Chemicals and their esoteric connection to the sustaining of life had always held a particular fascination for me. From the earliest days I would put salt on a slug, and as it melted, quickly apply a solution of camphor and ipecac and watch as it regenerated before my young boy’s eyes. Metals were easy to work with. I never did succeed in turning a base metal into gold, but with the help of a strong electrical pulse and copious applications of saliva, I did succeed in transforming dysprosium into molybdenum. Sadly I only produced the effect once. I attribute this to the fact that I had a throat infection at the time and the bacteria in my spittle was surely the key to the transformation.

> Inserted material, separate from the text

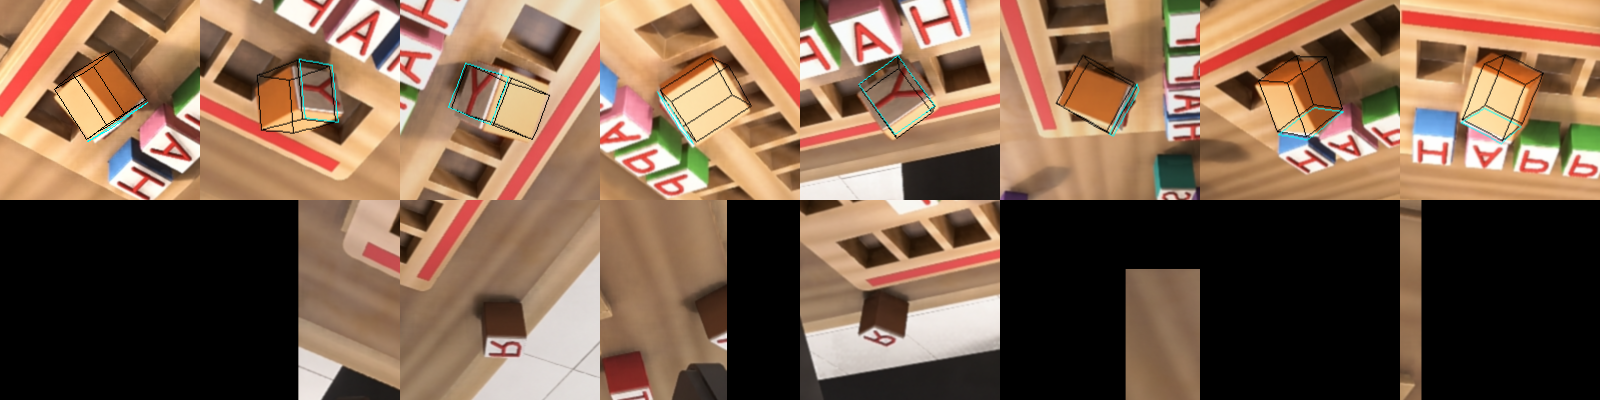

When I decided to try my new endeavor, the winter was especially tumultuous and I could scarcely get out of the house. When necessity required it, I would don my grandfather’s black rubber coat and hat. And reluctantly, amid in the fierce night storms and black snow flurries and tornadoes, I would venture out for what I needed, bracing myself against the sleet, scampering from porch to tree to shed as the lightning pursued me with malice, snapping at my heels. It was just such a night when I felt I must procure some new diversion or go mad. Under black skies and violent weather, I set out for a curiosity shop of some acquaintance.
The man at the counter did not speak proper English, and the parcel he gave me was labeled in a language that resembled his throaty, tongue-heavy speech made up of various gargling sounds and Nordic vowels and an occasional cumbersome English adjective. “Alchemic,” he kept saying. He pointed at me and to the package, and then to heaven, saying “alchemic!” repeating it with gesticulations, saying it now slow, now fast, and finally beating the countertop with his fist as if this would stir my comprehension. In response to my request for a hobby kit involving chemical elements with biological applications, he had disappeared for several minutes in the rear of the shop and, returning, produced the parcel previously described. “Alchemic,” he croaked. Finally I discerned that he was speaking of alchemy.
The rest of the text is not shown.